Concerning your suggestion, it CANNOT work except for beta=0.5. If you link the rank of the order statistics to take as an estimate of a quantile upper bound to the quantile level, then the confidence level is fixed! In your case, if you choose the rank of the empirical quantile as the rank of your quantile estimate, you will get an asymptotic confidence of 0.5 as this estimator is consistent and asymptotically Gaussian (thus symmetrical).

I started to see what appends in this class. Here is what I get (the OT output is in blue, the analytical result for the maximum is in orange). So everything is good except for the low confidence levels. I suspect the initialization of the sequential search, not the easiest part of the code…Figure_1

I am surely considering doing so!

Thanks for the additional feedback, though I’m not really sure what the figure is about? It seems that we have failed with Sanaa to make clear the use-case we have in mind, so let me try again:

Suppose you have a sample of size N, based on which you want to estimate the p-th order quantile of the underlying distribution. This is handily done by computing the empirical quantile, that is, the rank [N*p] order statistic (if [x] stands for “the integer closest to x”). The Wilks quantile allows to determine a second rank i for the order statistics, which will yield an upper bound with confidence level beta (given that the sample size is not too small). Our problem is: how to determine the corresponding rank i?

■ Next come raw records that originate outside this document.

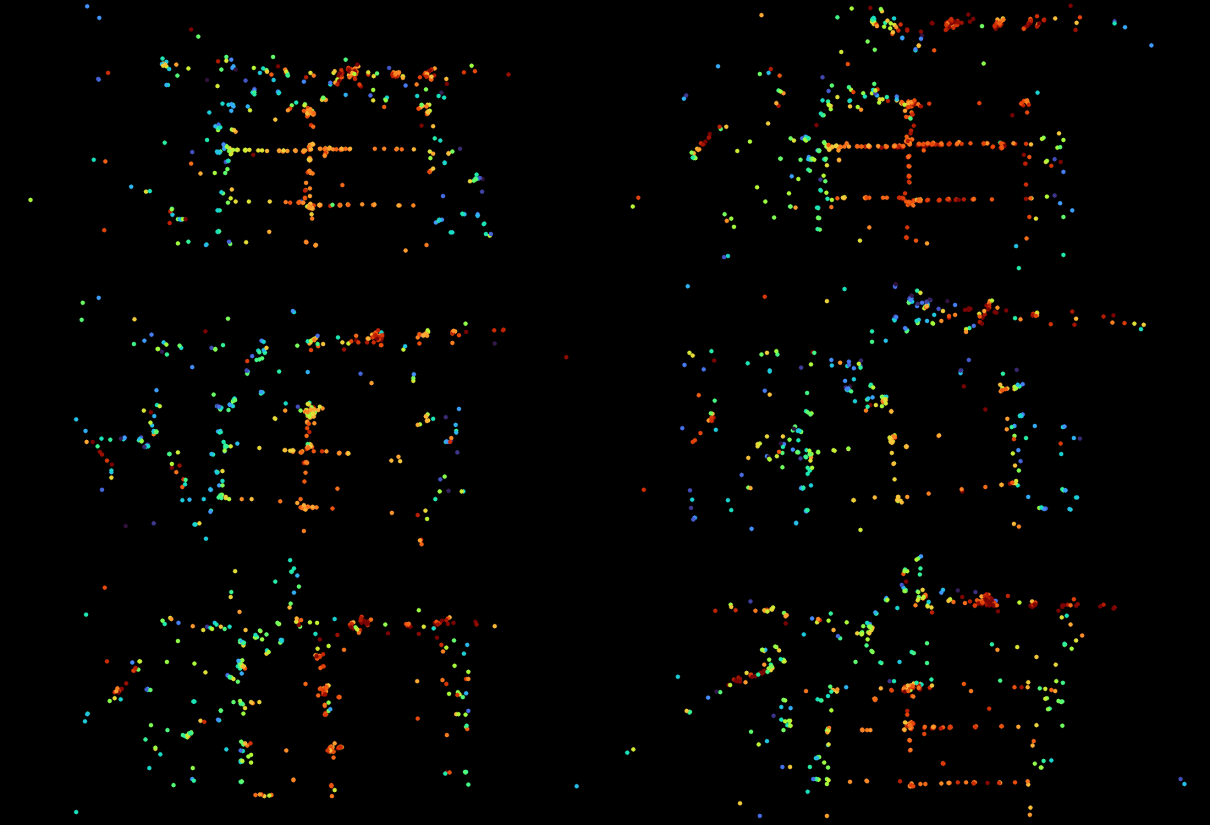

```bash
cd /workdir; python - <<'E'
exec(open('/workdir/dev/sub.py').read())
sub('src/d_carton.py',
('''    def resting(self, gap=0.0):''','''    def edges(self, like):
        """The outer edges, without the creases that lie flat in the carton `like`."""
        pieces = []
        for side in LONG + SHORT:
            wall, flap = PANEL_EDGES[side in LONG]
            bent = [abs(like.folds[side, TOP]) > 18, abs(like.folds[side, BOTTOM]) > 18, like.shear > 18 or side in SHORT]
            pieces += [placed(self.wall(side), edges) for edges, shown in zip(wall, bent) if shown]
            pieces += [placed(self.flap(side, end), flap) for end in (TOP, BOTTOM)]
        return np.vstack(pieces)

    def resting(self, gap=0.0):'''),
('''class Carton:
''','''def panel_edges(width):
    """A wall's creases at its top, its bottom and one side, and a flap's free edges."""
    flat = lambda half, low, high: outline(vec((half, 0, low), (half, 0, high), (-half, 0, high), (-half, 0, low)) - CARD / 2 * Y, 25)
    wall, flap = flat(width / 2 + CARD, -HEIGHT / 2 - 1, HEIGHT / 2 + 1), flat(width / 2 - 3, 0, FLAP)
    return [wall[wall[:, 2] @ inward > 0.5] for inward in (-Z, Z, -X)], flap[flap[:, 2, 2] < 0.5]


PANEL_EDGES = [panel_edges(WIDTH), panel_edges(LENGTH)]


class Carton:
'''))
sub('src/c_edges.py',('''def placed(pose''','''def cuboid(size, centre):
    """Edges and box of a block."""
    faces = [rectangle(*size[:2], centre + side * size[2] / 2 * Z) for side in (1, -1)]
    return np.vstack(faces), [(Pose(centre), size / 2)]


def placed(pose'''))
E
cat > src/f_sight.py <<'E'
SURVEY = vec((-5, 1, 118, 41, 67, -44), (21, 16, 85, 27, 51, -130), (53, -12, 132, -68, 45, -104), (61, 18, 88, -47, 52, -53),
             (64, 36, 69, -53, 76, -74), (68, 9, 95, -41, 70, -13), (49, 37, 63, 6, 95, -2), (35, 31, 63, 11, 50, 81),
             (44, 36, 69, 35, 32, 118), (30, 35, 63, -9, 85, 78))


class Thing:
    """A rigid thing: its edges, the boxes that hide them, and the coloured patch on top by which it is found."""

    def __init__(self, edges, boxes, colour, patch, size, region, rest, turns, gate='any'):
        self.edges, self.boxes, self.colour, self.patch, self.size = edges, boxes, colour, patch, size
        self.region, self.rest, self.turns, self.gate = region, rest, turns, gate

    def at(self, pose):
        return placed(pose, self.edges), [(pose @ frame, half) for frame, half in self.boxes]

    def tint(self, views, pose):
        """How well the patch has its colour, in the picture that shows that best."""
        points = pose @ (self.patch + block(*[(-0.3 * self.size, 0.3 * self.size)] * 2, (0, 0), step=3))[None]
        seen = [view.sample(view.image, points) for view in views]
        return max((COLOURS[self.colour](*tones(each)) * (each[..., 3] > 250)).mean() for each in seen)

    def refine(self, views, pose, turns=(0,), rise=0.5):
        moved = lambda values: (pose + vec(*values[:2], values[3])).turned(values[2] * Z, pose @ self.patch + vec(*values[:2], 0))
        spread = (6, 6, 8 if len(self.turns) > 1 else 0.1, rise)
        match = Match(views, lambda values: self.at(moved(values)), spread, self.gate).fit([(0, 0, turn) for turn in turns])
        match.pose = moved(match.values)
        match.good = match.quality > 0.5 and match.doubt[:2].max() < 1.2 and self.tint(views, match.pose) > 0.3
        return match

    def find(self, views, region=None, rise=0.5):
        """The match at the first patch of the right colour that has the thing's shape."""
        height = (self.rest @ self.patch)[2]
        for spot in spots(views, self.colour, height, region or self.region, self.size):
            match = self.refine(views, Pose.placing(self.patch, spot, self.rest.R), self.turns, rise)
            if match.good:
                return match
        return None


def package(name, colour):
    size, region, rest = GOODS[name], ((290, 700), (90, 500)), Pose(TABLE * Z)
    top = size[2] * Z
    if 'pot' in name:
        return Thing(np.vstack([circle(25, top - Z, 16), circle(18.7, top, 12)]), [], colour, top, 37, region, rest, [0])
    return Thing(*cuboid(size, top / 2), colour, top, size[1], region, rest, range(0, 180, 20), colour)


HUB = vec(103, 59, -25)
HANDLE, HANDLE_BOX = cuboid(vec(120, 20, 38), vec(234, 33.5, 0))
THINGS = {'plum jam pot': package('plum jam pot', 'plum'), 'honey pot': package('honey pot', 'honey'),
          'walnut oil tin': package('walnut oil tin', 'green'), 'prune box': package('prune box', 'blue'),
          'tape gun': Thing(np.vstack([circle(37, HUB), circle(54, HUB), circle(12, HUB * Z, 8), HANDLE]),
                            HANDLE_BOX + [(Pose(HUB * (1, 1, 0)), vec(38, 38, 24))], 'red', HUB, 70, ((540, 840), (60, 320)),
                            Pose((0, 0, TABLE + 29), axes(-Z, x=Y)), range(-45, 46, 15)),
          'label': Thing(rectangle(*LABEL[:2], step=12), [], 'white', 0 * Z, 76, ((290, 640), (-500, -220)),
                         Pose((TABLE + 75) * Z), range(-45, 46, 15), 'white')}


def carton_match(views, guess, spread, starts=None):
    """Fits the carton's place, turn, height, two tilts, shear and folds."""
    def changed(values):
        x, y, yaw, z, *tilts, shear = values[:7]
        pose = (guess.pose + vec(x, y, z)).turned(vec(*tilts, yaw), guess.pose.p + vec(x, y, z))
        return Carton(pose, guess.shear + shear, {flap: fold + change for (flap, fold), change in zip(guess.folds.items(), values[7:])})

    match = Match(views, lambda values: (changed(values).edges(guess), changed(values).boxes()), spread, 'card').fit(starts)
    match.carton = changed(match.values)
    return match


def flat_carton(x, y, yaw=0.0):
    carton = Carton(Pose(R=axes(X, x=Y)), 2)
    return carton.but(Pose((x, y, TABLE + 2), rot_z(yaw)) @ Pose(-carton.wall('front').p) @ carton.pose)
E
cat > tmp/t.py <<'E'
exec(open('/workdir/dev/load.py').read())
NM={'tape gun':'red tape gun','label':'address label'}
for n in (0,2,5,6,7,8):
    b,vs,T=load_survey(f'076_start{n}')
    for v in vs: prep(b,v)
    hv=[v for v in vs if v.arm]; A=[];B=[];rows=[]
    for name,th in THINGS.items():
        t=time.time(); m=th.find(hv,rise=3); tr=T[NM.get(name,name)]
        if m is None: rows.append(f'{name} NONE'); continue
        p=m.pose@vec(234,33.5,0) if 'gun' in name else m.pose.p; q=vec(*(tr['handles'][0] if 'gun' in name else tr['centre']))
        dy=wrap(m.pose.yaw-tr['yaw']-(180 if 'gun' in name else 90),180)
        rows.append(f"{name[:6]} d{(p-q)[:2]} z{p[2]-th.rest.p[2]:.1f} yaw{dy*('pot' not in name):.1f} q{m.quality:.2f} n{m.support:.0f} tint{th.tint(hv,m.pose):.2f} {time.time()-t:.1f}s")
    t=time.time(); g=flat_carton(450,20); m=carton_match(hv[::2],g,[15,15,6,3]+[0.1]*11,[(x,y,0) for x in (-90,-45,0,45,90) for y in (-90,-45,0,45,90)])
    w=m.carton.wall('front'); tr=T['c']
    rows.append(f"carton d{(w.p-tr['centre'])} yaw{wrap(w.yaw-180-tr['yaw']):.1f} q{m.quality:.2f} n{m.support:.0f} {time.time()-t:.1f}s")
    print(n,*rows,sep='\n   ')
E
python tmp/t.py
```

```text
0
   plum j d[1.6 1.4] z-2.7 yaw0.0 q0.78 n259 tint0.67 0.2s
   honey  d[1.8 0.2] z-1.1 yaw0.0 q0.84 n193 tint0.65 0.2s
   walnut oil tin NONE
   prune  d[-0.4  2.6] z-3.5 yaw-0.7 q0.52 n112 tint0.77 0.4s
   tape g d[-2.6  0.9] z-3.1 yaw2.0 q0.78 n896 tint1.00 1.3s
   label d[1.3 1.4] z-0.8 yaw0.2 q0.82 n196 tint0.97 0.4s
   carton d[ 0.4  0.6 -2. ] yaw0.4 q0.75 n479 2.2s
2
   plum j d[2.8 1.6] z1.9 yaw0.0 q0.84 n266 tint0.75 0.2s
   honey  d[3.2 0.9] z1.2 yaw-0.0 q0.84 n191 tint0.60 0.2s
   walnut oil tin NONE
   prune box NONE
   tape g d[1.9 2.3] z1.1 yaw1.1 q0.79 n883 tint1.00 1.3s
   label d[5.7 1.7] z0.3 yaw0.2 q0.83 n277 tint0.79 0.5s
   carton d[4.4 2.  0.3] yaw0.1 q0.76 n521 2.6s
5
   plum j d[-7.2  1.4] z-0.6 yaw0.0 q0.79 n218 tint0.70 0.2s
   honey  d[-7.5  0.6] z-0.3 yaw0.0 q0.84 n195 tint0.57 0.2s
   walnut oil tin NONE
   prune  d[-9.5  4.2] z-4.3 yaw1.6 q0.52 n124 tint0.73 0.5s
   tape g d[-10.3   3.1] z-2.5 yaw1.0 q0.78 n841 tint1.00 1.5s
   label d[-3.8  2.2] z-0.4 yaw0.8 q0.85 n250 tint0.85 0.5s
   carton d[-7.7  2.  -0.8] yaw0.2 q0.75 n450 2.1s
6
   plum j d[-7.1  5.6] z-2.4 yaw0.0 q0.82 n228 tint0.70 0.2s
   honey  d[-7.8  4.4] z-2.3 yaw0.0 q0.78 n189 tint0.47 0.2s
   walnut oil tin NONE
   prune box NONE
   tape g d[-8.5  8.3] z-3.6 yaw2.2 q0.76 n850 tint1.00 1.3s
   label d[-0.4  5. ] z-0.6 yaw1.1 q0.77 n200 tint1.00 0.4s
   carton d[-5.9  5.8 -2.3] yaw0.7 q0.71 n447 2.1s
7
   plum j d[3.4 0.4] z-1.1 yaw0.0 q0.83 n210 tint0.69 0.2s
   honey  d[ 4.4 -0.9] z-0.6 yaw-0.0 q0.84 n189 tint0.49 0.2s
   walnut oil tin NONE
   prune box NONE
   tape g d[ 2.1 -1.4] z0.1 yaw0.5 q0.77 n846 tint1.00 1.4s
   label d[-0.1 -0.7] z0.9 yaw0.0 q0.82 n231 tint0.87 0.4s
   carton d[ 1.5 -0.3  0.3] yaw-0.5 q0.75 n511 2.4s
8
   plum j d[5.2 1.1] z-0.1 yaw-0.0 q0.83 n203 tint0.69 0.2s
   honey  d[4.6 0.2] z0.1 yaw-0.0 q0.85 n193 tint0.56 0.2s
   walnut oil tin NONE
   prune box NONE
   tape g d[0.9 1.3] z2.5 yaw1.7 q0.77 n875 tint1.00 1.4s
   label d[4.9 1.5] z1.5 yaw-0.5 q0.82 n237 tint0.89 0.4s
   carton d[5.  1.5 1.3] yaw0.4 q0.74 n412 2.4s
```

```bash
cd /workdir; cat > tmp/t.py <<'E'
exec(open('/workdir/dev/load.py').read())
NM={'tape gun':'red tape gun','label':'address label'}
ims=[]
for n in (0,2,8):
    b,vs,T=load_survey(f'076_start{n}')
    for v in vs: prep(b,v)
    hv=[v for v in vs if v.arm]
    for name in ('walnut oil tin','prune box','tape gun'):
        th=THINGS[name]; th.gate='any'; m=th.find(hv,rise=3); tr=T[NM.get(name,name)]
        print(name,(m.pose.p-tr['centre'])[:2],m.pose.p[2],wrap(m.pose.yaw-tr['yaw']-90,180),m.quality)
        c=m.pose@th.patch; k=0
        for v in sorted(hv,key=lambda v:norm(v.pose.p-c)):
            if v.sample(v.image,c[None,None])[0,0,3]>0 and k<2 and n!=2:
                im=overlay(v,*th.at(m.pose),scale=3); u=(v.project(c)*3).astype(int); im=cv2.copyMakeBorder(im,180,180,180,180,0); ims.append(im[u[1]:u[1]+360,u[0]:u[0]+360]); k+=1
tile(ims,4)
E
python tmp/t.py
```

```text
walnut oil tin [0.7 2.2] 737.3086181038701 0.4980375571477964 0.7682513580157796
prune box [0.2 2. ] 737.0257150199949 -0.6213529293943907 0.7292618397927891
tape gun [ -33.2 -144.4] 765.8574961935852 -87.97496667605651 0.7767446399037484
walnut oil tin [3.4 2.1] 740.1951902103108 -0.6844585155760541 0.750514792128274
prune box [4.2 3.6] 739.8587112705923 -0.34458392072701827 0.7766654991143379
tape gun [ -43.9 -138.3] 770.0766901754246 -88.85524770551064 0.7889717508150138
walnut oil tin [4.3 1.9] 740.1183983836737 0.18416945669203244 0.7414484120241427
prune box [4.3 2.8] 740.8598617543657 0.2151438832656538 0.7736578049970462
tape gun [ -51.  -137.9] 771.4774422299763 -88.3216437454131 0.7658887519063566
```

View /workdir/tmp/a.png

The current implementation gives us the reverse information: if I use the rank i order statistic as an upper confidence bound for the p-th order quantile, what is the minimal sample size such that the confidence level is at least beta? This is a natural question if you want to plan a study, but not if you want to compute that actual Wilks quantile on a given sample…

(Just as a reminder : In order to format your source code, you can “triple backquote” your Python code. )

Hi @MerlinKeller @sanaaZ,
Would you be able to provide a use-case as a Python script showing the use of the feature you would need?
Of course, this script will not work, but this does not matter at the current stage of the development.
Regards,
Michaël

Hi Michaël,

Sorry for an overly belated answer!!

Here is an example script where I compute on a simulated sample:

  • the empirical quantile
  • the Wilks quantile

Wilks_quantile_exemple_script.py (1.1 KB)

In it I also suggest to added to the Sample class a method computeWilksQuantile, in analogy to the existing computeEmpiricalQuantile.